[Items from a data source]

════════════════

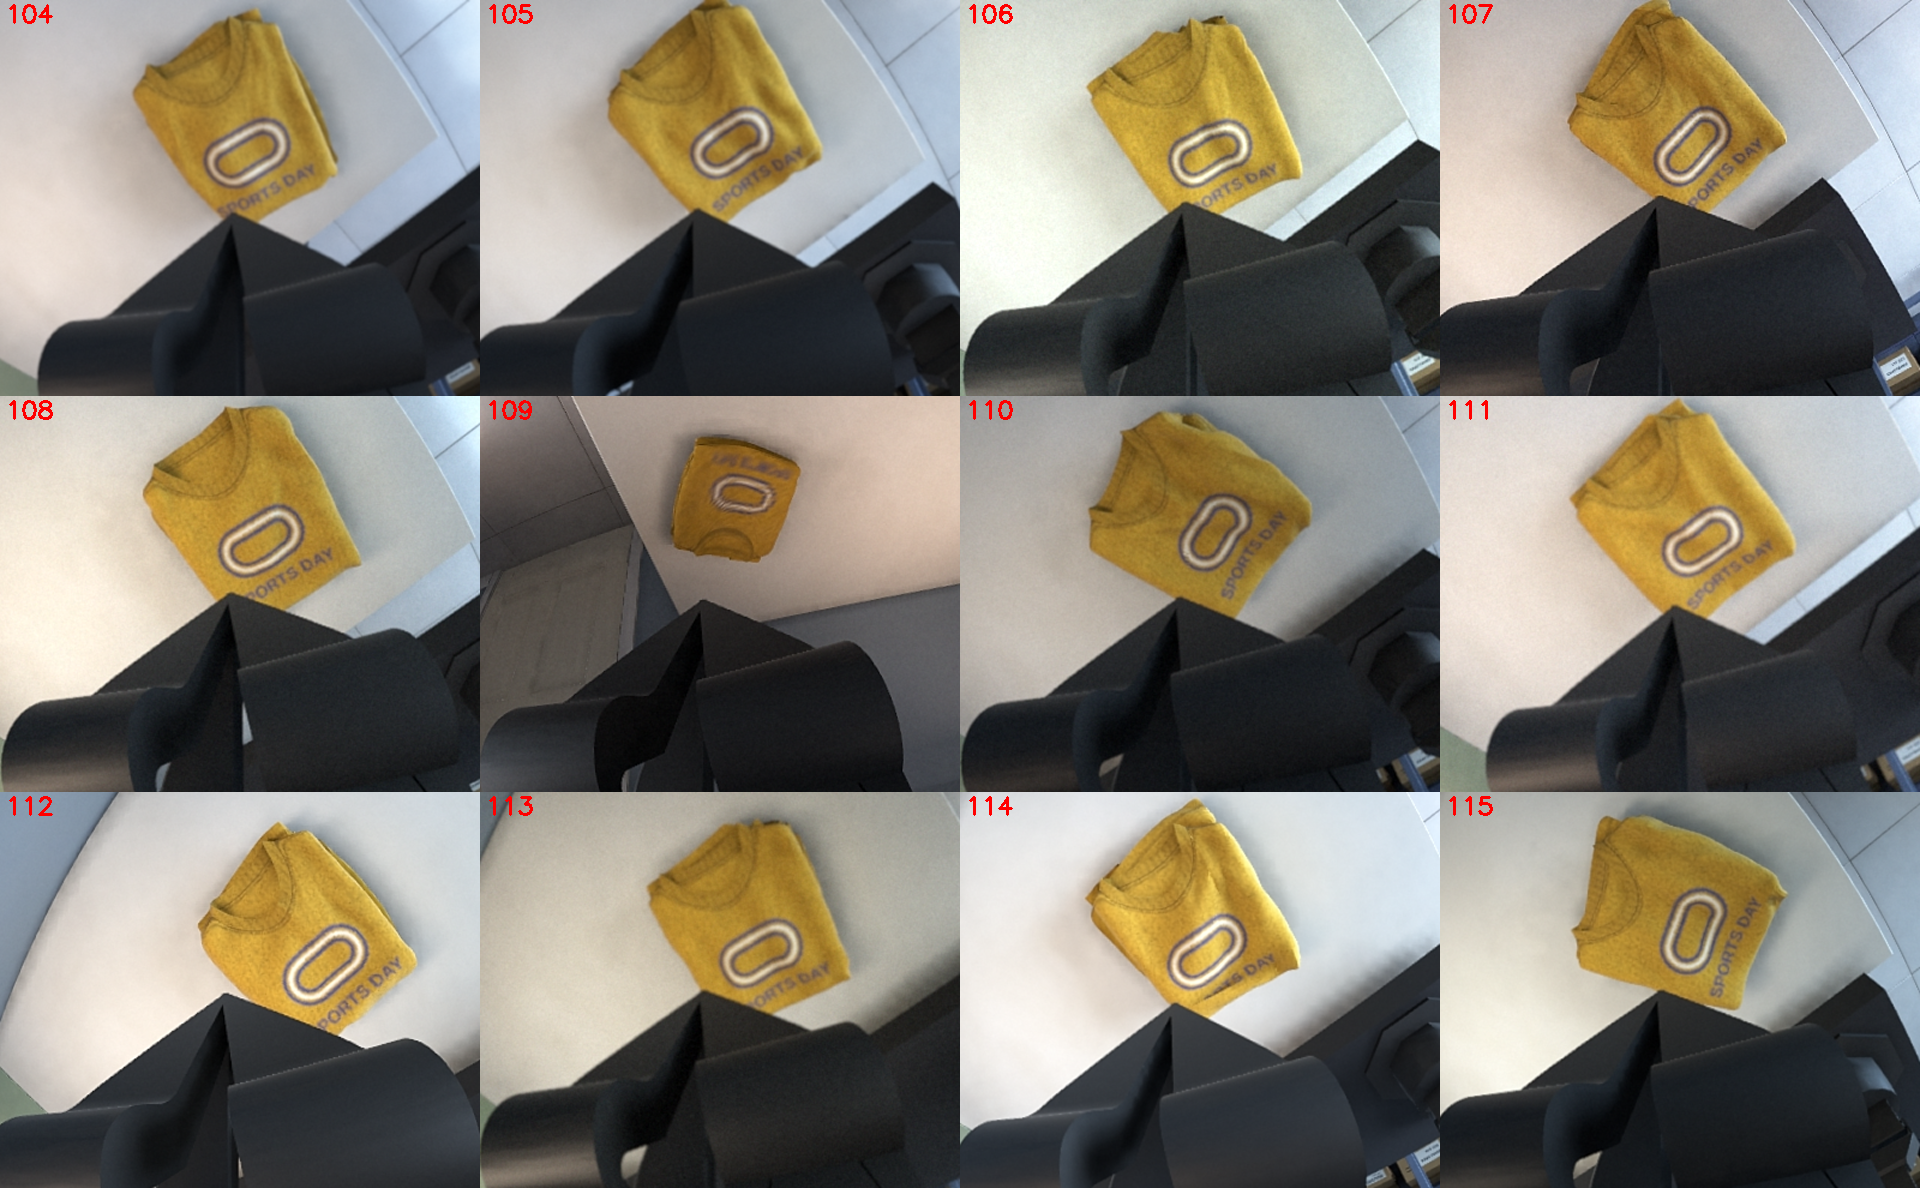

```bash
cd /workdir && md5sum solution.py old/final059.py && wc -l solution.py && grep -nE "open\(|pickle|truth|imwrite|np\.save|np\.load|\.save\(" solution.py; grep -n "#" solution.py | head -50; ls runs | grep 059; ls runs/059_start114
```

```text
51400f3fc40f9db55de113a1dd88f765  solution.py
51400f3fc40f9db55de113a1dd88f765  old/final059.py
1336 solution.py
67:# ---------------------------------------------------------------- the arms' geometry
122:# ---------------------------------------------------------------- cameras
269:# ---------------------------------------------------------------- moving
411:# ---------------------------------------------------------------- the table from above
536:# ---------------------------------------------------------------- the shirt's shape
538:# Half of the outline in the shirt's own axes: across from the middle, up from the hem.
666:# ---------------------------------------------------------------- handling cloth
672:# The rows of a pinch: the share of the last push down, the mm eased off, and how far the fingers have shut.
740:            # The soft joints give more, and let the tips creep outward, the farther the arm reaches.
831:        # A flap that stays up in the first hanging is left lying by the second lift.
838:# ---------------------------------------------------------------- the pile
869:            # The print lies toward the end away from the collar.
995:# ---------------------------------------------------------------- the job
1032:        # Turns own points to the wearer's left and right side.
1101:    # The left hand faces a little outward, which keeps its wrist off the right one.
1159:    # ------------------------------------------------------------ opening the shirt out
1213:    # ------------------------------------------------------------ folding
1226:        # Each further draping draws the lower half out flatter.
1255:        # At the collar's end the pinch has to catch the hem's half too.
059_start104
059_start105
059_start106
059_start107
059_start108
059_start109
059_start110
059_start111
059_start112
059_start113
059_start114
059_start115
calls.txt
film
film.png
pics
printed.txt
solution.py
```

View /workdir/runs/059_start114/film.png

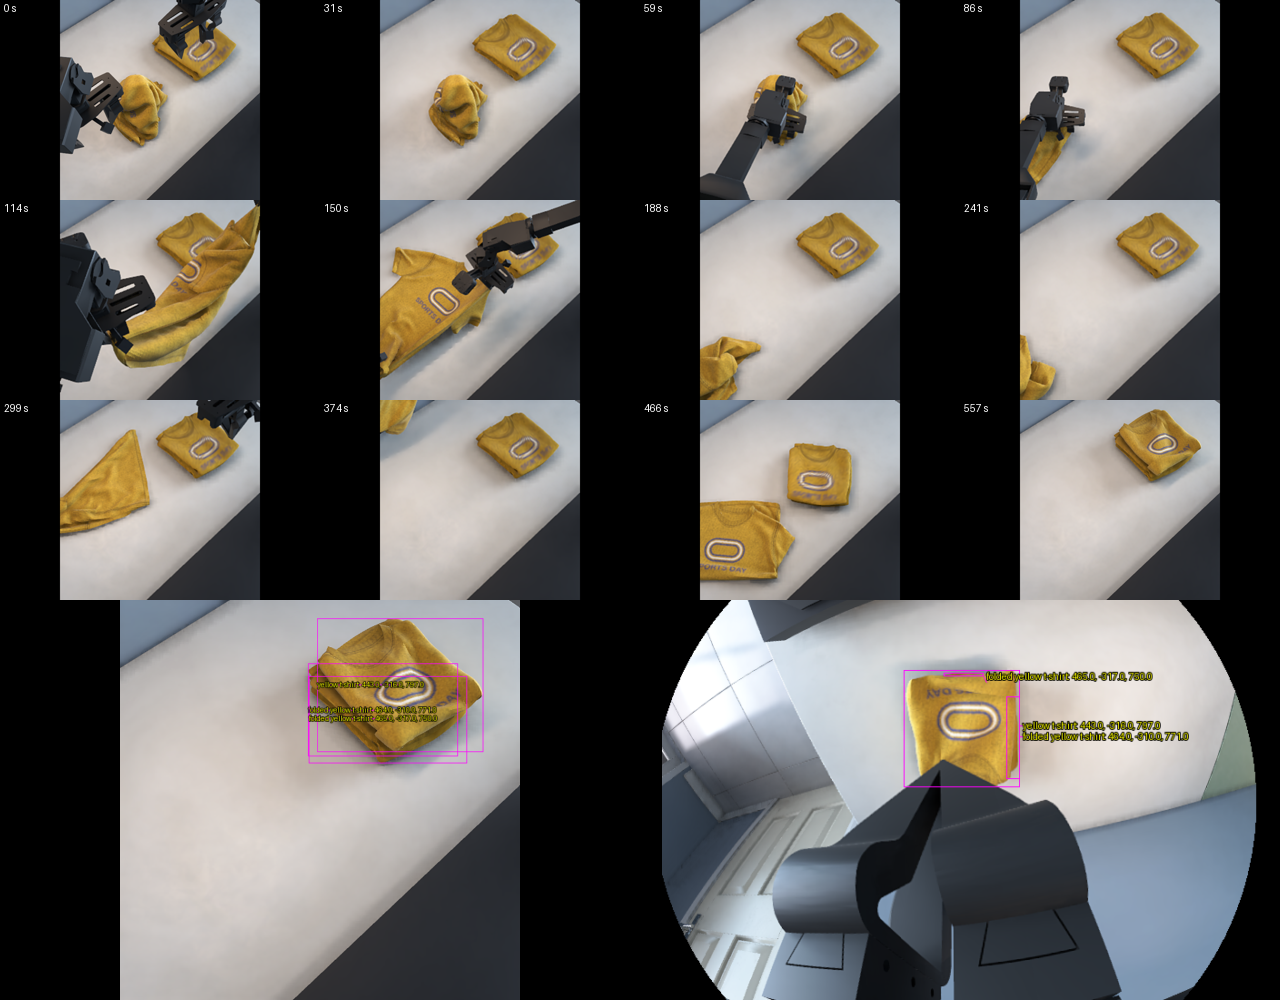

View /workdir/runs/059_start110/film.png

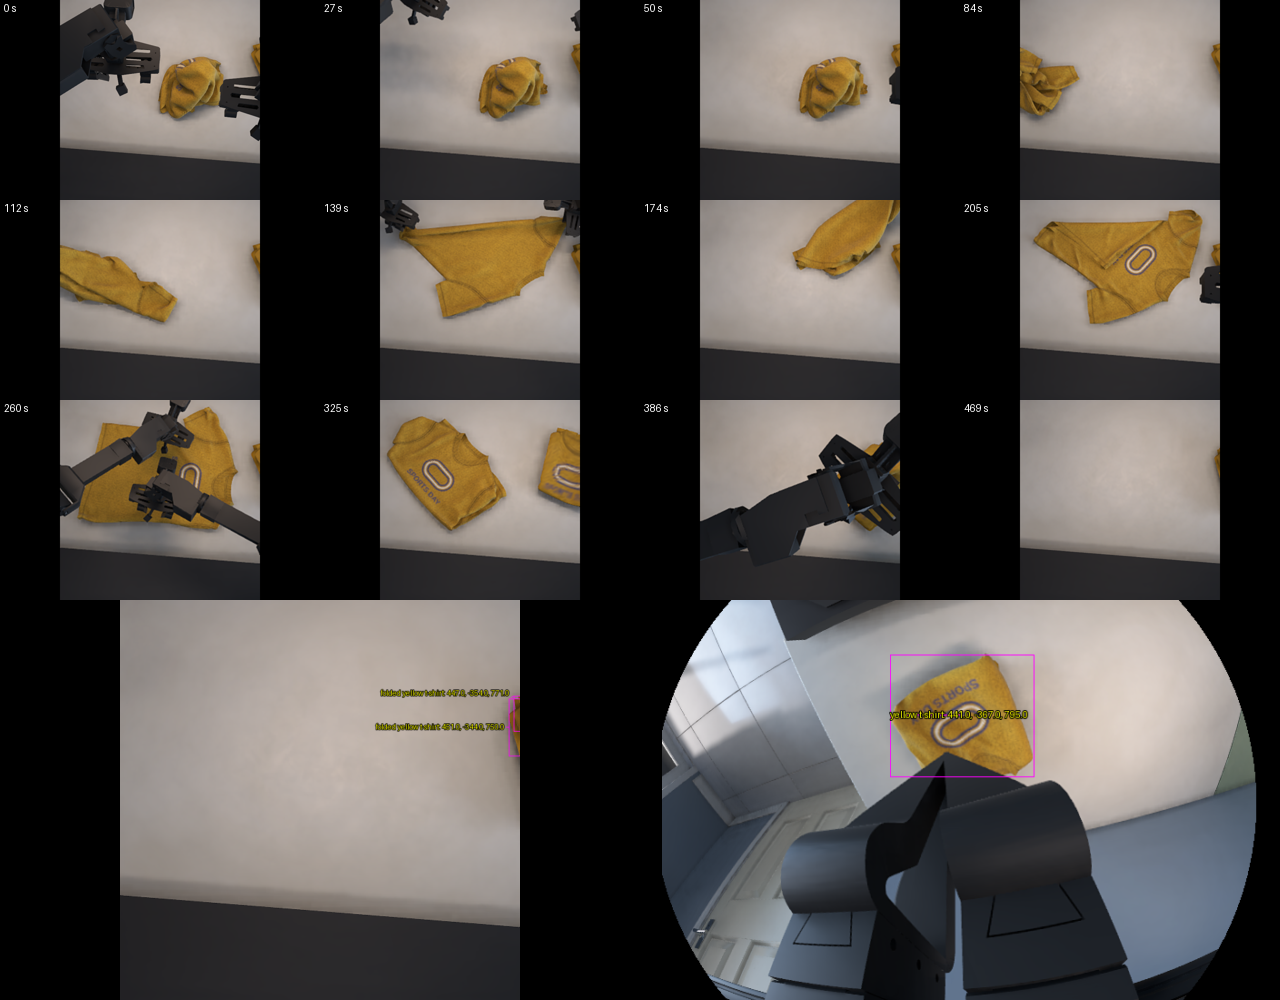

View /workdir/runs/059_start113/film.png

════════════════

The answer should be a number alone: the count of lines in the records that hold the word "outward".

2